Living your life not expecting a tomorrow can and will change your thought process.

Thousands of people read this blog, yes thousands.  Many of you write me your opinions and, I personally take the time to answer or address the differences of opinions sent to me- yes me!  When we receive a religious challenge or opposition to my opinion, understand that you are entitled to your opinion, however, your opinion may not be factually based and especially when directed at a religion you are not familiar or educated to understand. Religion and politics don’t mix because everyone has their own opinions.
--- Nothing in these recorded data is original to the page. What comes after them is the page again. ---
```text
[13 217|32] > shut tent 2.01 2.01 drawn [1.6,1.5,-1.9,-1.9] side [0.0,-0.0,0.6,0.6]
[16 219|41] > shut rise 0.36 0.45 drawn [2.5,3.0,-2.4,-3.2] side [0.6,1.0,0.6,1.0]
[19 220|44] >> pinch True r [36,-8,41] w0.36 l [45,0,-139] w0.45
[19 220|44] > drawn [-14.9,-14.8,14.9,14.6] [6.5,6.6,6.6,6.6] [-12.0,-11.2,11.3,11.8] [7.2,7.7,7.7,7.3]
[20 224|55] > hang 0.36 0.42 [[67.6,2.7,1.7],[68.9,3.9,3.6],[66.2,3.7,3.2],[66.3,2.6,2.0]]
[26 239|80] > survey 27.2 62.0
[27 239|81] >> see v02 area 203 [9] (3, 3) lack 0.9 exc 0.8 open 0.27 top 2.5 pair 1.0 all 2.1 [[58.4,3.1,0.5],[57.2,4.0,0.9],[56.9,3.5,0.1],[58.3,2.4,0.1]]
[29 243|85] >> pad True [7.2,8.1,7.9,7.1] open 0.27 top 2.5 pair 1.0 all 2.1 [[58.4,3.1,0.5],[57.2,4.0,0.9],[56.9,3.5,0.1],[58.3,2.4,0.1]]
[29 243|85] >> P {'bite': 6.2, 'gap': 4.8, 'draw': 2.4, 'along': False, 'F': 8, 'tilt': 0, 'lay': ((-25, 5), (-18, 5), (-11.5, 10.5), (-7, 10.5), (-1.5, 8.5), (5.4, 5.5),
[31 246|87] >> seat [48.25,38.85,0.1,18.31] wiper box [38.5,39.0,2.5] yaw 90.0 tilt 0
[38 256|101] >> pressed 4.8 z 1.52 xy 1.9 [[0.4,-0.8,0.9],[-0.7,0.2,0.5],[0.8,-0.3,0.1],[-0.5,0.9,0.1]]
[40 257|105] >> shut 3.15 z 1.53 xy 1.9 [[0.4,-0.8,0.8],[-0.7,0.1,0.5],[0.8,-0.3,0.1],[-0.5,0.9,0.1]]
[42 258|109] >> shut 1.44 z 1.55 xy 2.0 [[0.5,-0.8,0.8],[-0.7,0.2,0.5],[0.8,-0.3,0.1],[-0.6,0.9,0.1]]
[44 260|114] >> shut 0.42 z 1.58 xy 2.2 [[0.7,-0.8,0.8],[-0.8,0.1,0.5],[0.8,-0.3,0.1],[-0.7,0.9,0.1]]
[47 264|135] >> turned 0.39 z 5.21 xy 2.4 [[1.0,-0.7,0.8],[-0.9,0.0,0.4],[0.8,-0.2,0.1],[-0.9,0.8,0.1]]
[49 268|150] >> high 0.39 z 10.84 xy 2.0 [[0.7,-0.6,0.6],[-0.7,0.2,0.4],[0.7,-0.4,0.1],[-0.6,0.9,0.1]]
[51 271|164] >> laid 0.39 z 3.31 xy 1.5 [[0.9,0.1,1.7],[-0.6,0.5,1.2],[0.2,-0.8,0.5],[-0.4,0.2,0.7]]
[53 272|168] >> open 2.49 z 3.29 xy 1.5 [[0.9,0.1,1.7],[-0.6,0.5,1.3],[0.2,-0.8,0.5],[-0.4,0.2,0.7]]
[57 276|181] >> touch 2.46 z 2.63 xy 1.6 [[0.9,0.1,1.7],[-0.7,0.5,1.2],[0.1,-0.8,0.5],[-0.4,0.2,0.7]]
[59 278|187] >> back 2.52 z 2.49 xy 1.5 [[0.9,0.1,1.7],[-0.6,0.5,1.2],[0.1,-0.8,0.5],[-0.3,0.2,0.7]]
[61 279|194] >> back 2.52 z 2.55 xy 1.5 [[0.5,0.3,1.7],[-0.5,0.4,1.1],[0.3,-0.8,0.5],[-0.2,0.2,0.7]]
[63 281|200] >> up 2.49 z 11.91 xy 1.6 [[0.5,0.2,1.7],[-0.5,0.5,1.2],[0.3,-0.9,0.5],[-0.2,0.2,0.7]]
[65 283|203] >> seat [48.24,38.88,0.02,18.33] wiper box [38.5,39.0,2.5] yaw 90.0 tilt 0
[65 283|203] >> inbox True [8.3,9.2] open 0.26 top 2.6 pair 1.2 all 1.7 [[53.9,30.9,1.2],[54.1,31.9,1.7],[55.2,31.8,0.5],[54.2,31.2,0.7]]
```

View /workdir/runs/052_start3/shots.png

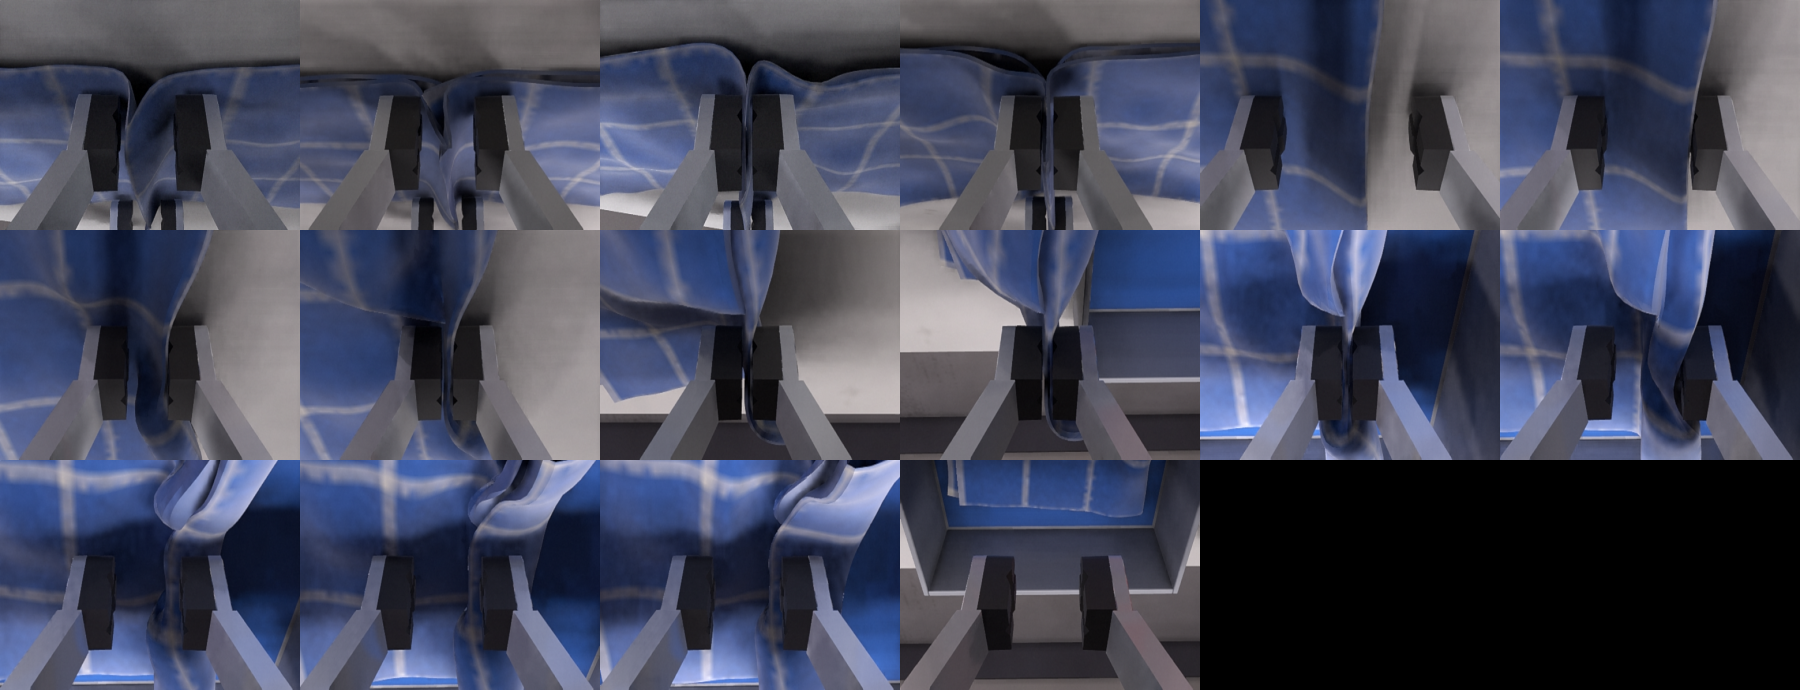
Having said this, dedicated readers are also aware that every bride I’ve married is beautiful, every groom dashing and handsome.  You see I consider being a part of their story an honor and meeting their families a delight. Frankly I’ve never met a couple planning to marry who weren’t surrounded by an aura of beauty and love.

Ann Alexander and I were struck with awe on beautiful bride Jacqueline Guzman and her dashing Prince Tony Gale a few months ago, truly worthy of gracing the cover of a wedding magazine, there was another family that touched my heart a few short weeks prior to the water gardens wedding of the Gale wedding I am sad to say ended tragically.

My schedule us often booked three months in advance, however when I read an email that touches my heart, I have and I always will, alter my schedule in order to accommodate them.

Some of you will remember the romantic union of the emergency responder and the bride who lost her leg.  It is with great sadness that a tragic accident took the life of her dashing young Prince.  Being requested to officiate this memorial, is as much of an honor to me as officiating their wedding a few brief months ago.

Today I wish to revisit funeral etiquette with the several emails sent and the fragility of life gone too soon.  Many of your questions related to differences of religion or confusion as how to help bear a brief explanation but first let me explain that ANY traumatic event involves a series of emotions- this is normal.  Anger at the unexpected loss of a loved one, sadness or guilt over forgetting to tell them that you loved them as they left for work.  Believe me when I tell you that everyone experiences a range of emotions when dealing with loss- not just you, me or anyone else.

Lets start with the most popular question this week, visitation.  Visitation can and is normally held at a funeral home, your arrival at any time during the posted hours is an honor to the family of the person who has left this earth to sing among the angels.  You are welcome to stay as long as you desire.  It is perfectly expected to show emotion at the loss, but should you need to leave the room, you are welcome to do so.

When children are involved in a viewing or death, I advise parents of the importance of explaining to the child whatever your religious preference might be that the deceased is in a safe place, no longer suffering due to illness and no longer actually in the coffin- understanding and explaining that the body is a shell and the soul has found a peaceful and beautiful new home.  Give peace and a kind word of inspiration, contribute a memory, lend an ear.